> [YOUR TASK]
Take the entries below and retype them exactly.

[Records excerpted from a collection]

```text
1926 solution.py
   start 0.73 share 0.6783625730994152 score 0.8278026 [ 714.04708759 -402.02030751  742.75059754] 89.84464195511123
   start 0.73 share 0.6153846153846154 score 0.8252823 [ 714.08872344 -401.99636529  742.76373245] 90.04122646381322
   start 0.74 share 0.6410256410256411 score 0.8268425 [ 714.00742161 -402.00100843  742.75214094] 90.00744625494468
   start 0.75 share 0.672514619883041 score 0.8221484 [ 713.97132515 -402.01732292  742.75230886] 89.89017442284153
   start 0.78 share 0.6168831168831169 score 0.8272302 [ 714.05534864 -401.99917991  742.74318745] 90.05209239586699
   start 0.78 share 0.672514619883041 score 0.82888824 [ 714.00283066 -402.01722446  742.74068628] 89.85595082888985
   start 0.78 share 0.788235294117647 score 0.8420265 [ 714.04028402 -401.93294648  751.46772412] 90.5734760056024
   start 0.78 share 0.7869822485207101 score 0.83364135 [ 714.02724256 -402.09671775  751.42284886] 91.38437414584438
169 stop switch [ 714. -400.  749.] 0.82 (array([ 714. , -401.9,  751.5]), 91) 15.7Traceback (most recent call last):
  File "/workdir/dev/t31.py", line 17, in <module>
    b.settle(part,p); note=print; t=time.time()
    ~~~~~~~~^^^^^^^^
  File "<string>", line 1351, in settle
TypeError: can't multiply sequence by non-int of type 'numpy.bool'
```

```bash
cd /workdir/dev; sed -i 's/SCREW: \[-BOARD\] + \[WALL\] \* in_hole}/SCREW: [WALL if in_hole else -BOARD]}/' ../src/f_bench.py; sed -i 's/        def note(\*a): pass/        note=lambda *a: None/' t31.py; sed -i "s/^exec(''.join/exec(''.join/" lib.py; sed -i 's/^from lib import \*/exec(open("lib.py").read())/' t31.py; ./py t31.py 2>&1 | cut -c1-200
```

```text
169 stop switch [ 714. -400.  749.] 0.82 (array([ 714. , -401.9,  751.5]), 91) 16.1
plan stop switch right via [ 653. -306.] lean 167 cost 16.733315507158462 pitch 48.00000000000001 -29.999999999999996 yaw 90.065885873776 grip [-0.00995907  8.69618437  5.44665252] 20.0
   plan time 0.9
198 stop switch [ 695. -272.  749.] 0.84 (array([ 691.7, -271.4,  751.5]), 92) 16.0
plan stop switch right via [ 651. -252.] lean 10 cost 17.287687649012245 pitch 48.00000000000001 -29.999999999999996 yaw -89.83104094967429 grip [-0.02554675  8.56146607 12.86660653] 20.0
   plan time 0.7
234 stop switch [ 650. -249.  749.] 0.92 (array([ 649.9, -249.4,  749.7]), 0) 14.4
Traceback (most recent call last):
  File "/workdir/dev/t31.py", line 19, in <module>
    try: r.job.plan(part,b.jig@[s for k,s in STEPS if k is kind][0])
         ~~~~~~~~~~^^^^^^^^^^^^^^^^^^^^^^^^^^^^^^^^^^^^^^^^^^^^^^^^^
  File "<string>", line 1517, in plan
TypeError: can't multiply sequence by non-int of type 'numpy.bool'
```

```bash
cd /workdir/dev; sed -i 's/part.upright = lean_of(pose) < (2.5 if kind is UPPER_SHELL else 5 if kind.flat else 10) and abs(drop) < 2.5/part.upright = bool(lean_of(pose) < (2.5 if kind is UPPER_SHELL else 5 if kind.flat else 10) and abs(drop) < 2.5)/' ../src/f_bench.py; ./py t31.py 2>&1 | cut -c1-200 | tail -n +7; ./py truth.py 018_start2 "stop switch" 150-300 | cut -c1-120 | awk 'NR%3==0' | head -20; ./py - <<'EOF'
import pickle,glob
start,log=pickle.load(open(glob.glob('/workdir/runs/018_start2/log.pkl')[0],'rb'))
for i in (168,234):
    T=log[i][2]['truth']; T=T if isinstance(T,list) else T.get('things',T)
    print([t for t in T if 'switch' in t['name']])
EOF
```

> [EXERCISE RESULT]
```text
1926 solution.py
   start 0.73 share 0.6783625730994152 score 0.8278026 [ 714.04708759 -402.02030751  742.75059754] 89.84464195511123
   start 0.73 share 0.6153846153846154 score 0.8252823 [ 714.08872344 -401.99636529  742.76373245] 90.04122646381322
   start 0.74 share 0.6410256410256411 score 0.8268425 [ 714.00742161 -402.00100843  742.75214094] 90.00744625494468
   start 0.75 share 0.672514619883041 score 0.8221484 [ 713.97132515 -402.01732292  742.75230886] 89.89017442284153
   start 0.78 share 0.6168831168831169 score 0.8272302 [ 714.05534864 -401.99917991  742.74318745] 90.05209239586699
   start 0.78 share 0.672514619883041 score 0.82888824 [ 714.00283066 -402.01722446  742.74068628] 89.85595082888985
   start 0.78 share 0.788235294117647 score 0.8420265 [ 714.04028402 -401.93294648  751.46772412] 90.5734760056024
   start 0.78 share 0.7869822485207101 score 0.83364135 [ 714.02724256 -402.09671775  751.42284886] 91.38437414584438
169 stop switch [ 714. -400.  749.] 0.82 (array([ 714. , -401.9,  751.5]), 91) 15.7Traceback (most recent call last):
  File "/workdir/dev/t31.py", line 17, in <module>
    b.settle(part,p); note=print; t=time.time()
    ~~~~~~~~^^^^^^^^
  File "<string>", line 1351, in settle
TypeError: can't multiply sequence by non-int of type 'numpy.bool'
```

```bash
cd /workdir/dev; sed -i 's/SCREW: \[-BOARD\] + \[WALL\] \* in_hole}/SCREW: [WALL if in_hole else -BOARD]}/' ../src/f_bench.py; sed -i 's/        def note(\*a): pass/        note=lambda *a: None/' t31.py; sed -i "s/^exec(''.join/exec(''.join/" lib.py; sed -i 's/^from lib import \*/exec(open("lib.py").read())/' t31.py; ./py t31.py 2>&1 | cut -c1-200
```

```text
169 stop switch [ 714. -400.  749.] 0.82 (array([ 714. , -401.9,  751.5]), 91) 16.1
plan stop switch right via [ 653. -306.] lean 167 cost 16.733315507158462 pitch 48.00000000000001 -29.999999999999996 yaw 90.065885873776 grip [-0.00995907  8.69618437  5.44665252] 20.0
   plan time 0.9
198 stop switch [ 695. -272.  749.] 0.84 (array([ 691.7, -271.4,  751.5]), 92) 16.0
plan stop switch right via [ 651. -252.] lean 10 cost 17.287687649012245 pitch 48.00000000000001 -29.999999999999996 yaw -89.83104094967429 grip [-0.02554675  8.56146607 12.86660653] 20.0
   plan time 0.7
234 stop switch [ 650. -249.  749.] 0.92 (array([ 649.9, -249.4,  749.7]), 0) 14.4
Traceback (most recent call last):
  File "/workdir/dev/t31.py", line 19, in <module>
    try: r.job.plan(part,b.jig@[s for k,s in STEPS if k is kind][0])
         ~~~~~~~~~~^^^^^^^^^^^^^^^^^^^^^^^^^^^^^^^^^^^^^^^^^^^^^^^^^
  File "<string>", line 1517, in plan
TypeError: can't multiply sequence by non-int of type 'numpy.bool'
```

```bash
cd /workdir/dev; sed -i 's/part.upright = lean_of(pose) < (2.5 if kind is UPPER_SHELL else 5 if kind.flat else 10) and abs(drop) < 2.5/part.upright = bool(lean_of(pose) < (2.5 if kind is UPPER_SHELL else 5 if kind.flat else 10) and abs(drop) < 2.5)/' ../src/f_bench.py; ./py t31.py 2>&1 | cut -c1-200 | tail -n +7; ./py truth.py 018_start2 "stop switch" 150-300 | cut -c1-120 | awk 'NR%3==0' | head -20; ./py - <<'EOF'
import pickle,glob
start,log=pickle.load(open(glob.glob('/workdir/runs/018_start2/log.pkl')[0],'rb'))
for i in (168,234):
    T=log[i][2]['truth']; T=T if isinstance(T,list) else T.get('things',T)
    print([t for t in T if 'switch' in t['name']])
EOF
```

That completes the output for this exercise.